My problem is this: having a five-year plan assumes finite goals. Financial stability – check. Weight loss, good habits achieved for future weight management – check. Have kid – check? I suppose you could consider the act of having the kid a check in the box, but (and I know you know this, but I think it bears repeating) once you have the kid, you also have a lifetime responsibility.
And, while you’ve certainly accounted for the financial side of having a kid and the importance of your health, it seems like in preparation of having a kid, especially having a kid on your own, if you must have a checklist or five-year plan, establishing a firm and practically unbreakable social network is just as important to your health and that of the child’s as your finances and weight loss.

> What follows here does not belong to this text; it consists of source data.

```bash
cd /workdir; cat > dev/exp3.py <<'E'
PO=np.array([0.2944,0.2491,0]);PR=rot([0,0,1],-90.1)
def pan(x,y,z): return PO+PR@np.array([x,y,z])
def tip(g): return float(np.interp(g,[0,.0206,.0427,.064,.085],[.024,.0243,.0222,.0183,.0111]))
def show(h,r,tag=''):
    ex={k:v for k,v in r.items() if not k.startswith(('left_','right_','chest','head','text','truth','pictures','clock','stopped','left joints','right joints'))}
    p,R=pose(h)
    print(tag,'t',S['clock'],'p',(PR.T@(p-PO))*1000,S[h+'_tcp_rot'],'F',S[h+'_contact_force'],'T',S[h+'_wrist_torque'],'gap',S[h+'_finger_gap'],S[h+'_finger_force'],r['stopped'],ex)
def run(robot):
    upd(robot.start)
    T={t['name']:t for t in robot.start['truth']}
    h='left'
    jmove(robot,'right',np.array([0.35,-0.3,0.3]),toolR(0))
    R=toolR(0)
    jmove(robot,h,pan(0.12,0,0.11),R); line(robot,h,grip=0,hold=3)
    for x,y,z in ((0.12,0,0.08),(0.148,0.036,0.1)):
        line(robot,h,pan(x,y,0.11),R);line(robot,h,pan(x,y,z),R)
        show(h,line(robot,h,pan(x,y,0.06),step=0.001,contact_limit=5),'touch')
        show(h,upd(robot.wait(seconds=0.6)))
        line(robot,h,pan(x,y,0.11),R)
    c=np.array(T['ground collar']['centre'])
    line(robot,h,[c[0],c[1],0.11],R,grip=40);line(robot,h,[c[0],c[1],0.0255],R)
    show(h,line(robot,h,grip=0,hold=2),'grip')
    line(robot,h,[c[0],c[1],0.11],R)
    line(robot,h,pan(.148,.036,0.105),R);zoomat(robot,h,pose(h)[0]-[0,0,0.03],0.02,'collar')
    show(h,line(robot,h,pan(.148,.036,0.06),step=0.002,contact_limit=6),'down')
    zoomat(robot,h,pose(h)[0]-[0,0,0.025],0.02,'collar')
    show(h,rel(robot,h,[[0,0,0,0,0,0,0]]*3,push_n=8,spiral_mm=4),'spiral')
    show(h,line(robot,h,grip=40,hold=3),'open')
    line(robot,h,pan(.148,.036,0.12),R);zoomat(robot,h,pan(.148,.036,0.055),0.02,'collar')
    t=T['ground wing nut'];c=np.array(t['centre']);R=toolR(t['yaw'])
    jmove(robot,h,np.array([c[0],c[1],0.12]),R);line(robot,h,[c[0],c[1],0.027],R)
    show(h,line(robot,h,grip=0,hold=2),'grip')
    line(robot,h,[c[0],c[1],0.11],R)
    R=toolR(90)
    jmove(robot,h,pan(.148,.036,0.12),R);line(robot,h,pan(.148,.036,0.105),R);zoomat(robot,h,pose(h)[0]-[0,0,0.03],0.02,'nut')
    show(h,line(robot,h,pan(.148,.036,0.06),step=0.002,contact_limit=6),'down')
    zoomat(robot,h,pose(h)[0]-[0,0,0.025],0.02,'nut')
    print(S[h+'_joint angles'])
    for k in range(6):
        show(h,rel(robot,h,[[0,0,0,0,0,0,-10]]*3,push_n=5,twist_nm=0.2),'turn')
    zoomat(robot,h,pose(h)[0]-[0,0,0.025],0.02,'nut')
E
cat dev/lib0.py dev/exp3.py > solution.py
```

So I’m not saying, “Don’t do it! Think of the child!” But I am a little confused about the idea of a five-year plan with no plans to build in the support you’d need to raise a kid. Normally that’s achieved by a husband or wife, but in this case, it doesn’t look like that’s a concern for you. So how would you go about that, and if you don’t plan to have that network in place, why not?
Who cares if they really want to be a parent? I really want a Corvette. Who gives a shit. That’s the selfishness I’m talking about. It’s all about “what I want,” instead of what is actually the best situation for a potential kid. My objection is also not to depriving the father, but to depriving the kid.